A quick look at the data proves the point. Income data from the Congressional Budget Office show that from 1982 to 2007 (the most recent year for which reliable data are available) the before-tax, real incomes of the richest 1 percent more than tripled. Their after-tax income went up even faster—as should be expected with the tax cuts they have benefited from. Meanwhile, income growth for almost everyone else has grown slowly or stagnated. (see Figure 2)

Chart 2

Meanwhile, after successive rounds of tax cuts, the overall tax burden on rich Americans is also significantly lower than it was only a short time ago. Millionaires are paying one-quarter less in federal income taxes than they were as recently as the mid-1990s, largely because of capital gains tax cuts. The top 1 percent is paying about 20 percent less. (see Figure 3)

Chart 3

Allowing the top marginal rates to revert to where they were during the 1990s boom is not a large burden. If the top 1 percent continues to experience income growth at the same rate as they have over the last quarter-century, allowing the high-end Bush tax cuts to expire would be the equivalent of a 10-month pay freeze. They can afford it.
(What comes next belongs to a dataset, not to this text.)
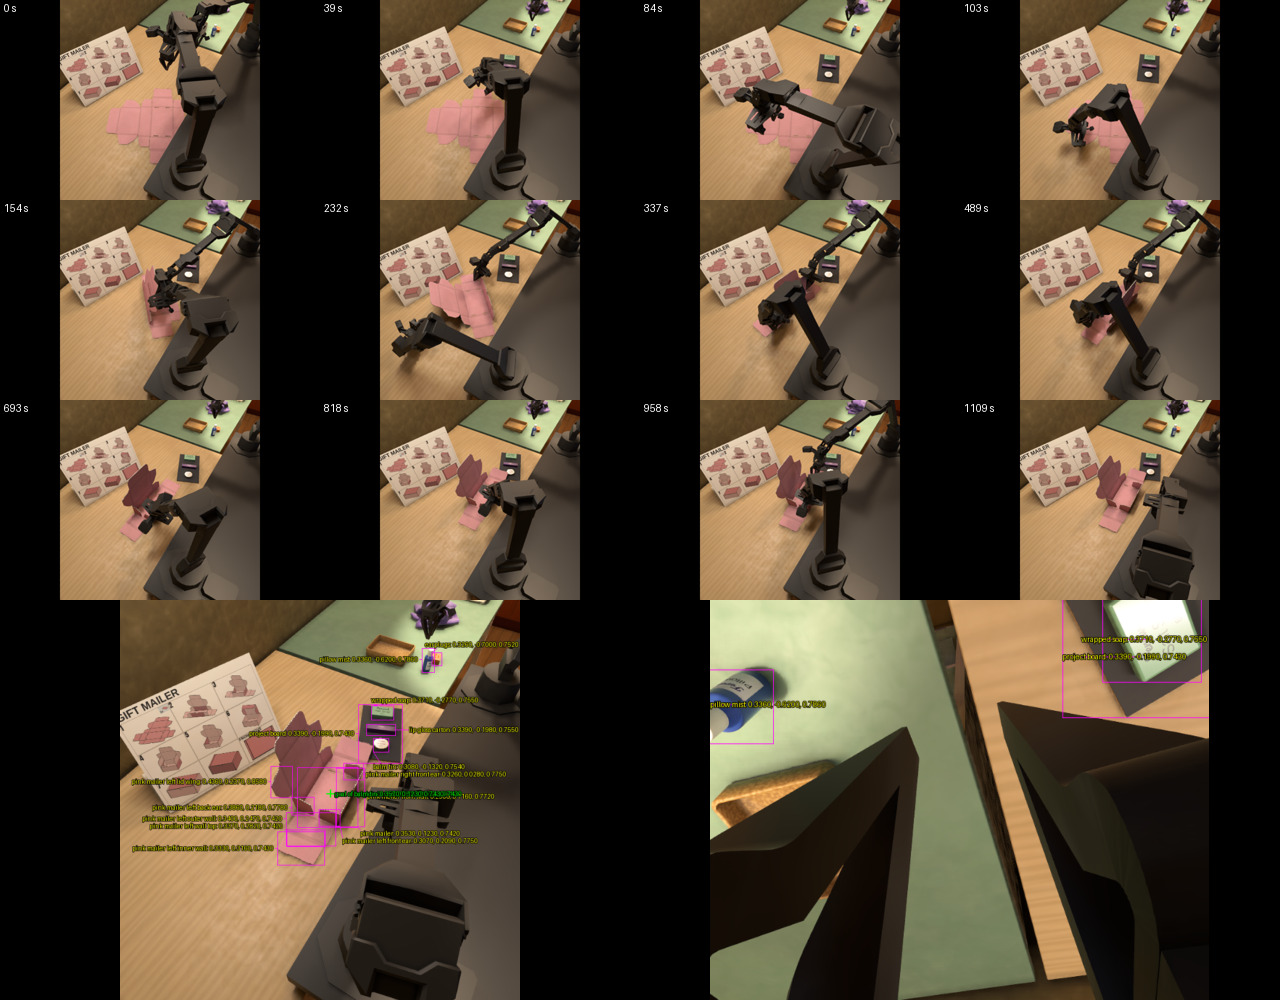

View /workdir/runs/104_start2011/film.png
The upshot: Predictable attacks from conservatives on President Obama’s plan don’t hold up to the facts. Supply-side policies have failed over and over again. President Obama’s plan rightly shifts the focus toward policies that will create jobs and boost consumer spending power among the broad middle class.

Seth Hanlon is Director of Fiscal Reform at the Center for American Progress. Thanks to Hannah Brion for research assistance.

Endnotes

[1]. Martin Sullivan, “Economic Analysis: The Myth of Mom-and-Pop Businesses,” Tax Notes, September 12, 2011. Sullivan’s analysis is based on data from the recent Treasury Department report: Matthew Knittel and others, Methodology to Identify Small Businesses and Their Owners (Department of the Treasury, 2011). The definition of small businesses includes entities taxed on a pass-through basis with under $10 million in annual gross receipts. It excludes passive investment entities and entities that are not employers.

[2]. U.S. Small Business Administration, Office of Advocacy, based on data provided by the U.S. Census Bureau, Statistics of U.S. Business and Nonemployer Statistics, available at http://www.sba.gov/sites/default/files/files/us_timeseries.pdf.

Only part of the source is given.